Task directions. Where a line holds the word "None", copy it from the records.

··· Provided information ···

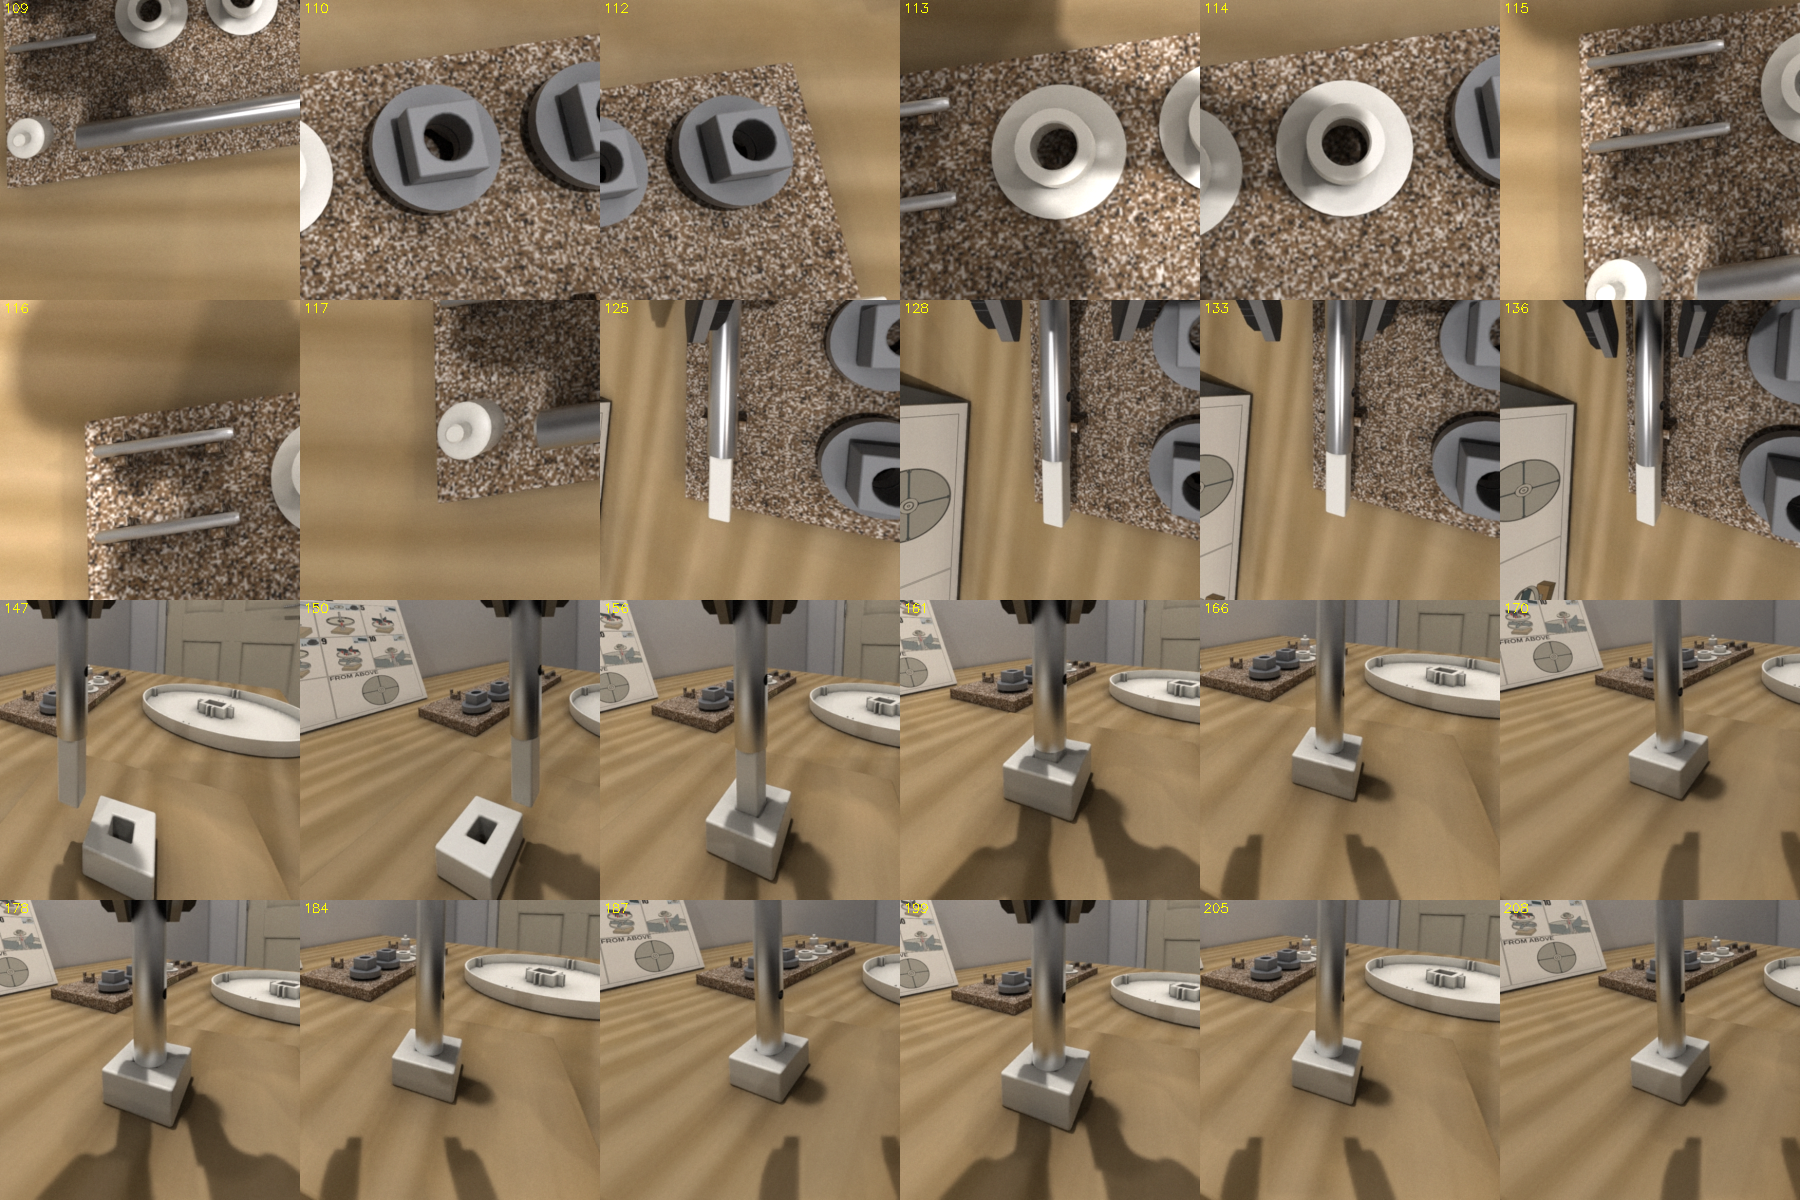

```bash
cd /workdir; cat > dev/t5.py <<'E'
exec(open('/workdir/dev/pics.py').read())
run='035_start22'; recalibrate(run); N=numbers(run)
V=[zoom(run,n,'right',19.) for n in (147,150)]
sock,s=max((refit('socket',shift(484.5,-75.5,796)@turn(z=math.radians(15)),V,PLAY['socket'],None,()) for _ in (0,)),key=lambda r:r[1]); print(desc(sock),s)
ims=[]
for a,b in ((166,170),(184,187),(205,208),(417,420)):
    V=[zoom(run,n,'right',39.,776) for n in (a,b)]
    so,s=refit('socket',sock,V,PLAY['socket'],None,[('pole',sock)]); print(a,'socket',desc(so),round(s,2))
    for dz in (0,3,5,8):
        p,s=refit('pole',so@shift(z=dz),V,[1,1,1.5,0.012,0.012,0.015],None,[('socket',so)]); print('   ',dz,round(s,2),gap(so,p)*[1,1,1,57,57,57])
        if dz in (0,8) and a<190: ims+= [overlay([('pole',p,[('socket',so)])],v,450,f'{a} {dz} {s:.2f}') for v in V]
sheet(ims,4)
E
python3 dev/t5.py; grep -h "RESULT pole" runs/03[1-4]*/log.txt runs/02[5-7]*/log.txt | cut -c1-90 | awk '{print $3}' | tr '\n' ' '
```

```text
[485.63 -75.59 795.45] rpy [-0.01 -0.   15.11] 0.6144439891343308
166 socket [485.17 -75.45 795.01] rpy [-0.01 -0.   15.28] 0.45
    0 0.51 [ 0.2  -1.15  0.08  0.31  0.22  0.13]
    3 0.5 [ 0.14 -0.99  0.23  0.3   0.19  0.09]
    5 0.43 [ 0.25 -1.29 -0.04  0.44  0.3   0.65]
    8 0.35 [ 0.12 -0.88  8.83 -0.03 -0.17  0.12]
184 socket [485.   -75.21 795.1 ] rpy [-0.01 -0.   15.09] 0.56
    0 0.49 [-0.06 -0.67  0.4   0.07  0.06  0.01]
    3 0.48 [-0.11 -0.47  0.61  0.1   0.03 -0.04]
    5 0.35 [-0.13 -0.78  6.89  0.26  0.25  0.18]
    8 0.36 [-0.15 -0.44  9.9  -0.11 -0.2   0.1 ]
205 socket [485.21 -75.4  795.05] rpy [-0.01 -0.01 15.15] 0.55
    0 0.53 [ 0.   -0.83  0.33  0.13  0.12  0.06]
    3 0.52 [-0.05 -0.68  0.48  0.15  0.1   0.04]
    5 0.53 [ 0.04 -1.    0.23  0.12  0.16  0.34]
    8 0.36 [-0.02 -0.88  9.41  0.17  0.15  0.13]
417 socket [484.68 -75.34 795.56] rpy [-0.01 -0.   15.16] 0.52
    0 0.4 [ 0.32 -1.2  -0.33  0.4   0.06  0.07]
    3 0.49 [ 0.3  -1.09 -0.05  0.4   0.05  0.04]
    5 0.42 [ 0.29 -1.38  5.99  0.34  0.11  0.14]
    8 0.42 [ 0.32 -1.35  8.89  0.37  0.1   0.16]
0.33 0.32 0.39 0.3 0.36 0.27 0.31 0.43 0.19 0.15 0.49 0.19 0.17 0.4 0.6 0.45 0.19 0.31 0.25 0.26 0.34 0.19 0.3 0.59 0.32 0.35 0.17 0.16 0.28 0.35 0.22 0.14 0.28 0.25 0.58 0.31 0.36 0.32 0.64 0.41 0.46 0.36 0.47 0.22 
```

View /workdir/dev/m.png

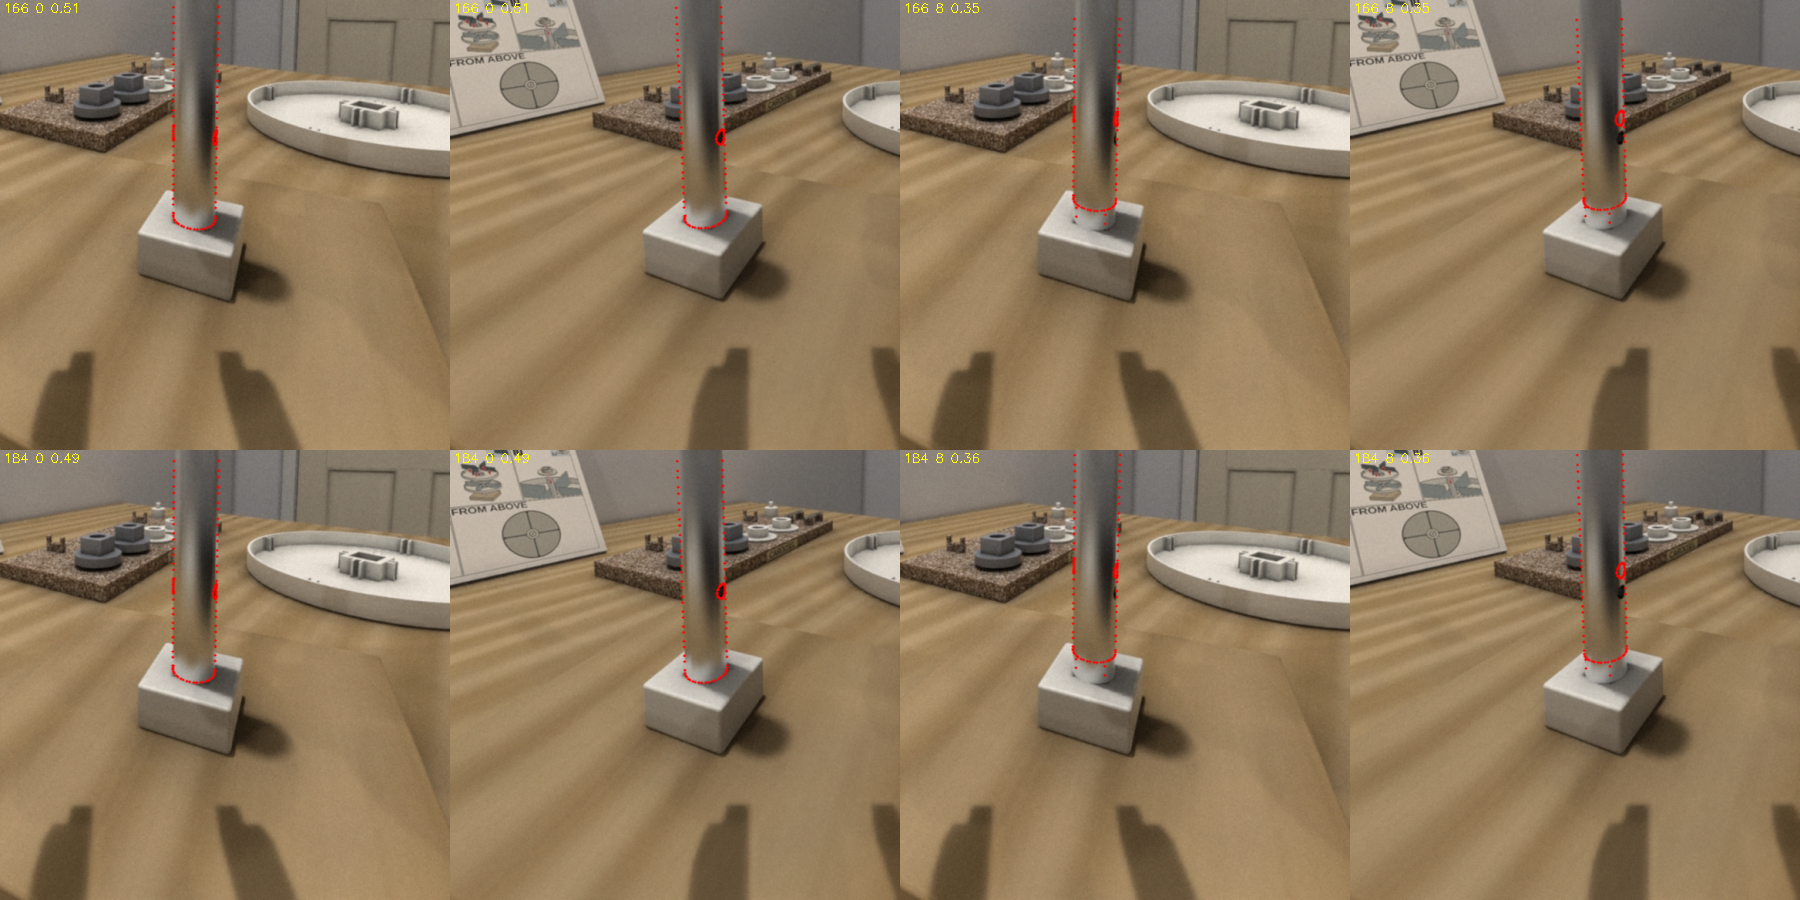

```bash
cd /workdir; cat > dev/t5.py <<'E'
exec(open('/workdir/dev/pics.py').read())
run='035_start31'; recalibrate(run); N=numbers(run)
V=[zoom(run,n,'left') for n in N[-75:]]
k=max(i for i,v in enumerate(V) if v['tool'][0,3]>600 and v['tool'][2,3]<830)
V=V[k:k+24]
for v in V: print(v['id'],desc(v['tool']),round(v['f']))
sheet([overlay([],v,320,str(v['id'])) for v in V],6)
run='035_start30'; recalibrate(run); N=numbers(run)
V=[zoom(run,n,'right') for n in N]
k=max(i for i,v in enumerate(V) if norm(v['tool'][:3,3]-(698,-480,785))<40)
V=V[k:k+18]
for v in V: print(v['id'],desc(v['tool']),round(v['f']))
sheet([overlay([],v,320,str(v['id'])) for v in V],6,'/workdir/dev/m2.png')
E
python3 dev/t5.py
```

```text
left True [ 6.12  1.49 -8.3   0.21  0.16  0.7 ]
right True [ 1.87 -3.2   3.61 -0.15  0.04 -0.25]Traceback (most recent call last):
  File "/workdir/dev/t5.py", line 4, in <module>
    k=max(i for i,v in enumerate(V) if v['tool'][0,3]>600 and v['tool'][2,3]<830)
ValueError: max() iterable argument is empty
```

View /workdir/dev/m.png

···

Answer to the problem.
sock,s=max((refit('socket',shift(484.5,-75.5,796)@turn(z=math.radians(15)),V,PLAY['socket'],None,()) for _ in (0,)),key=lambda r:r[1]); print(desc(sock),s)
    so,s=refit('socket',sock,V,PLAY['socket'],None,[('pole',sock)]); print(a,'socket',desc(so),round(s,2))
        p,s=refit('pole',so@shift(z=dz),V,[1,1,1.5,0.012,0.012,0.015],None,[('socket',so)]); print('   ',dz,round(s,2),gap(so,p)*[1,1,1,57,57,57])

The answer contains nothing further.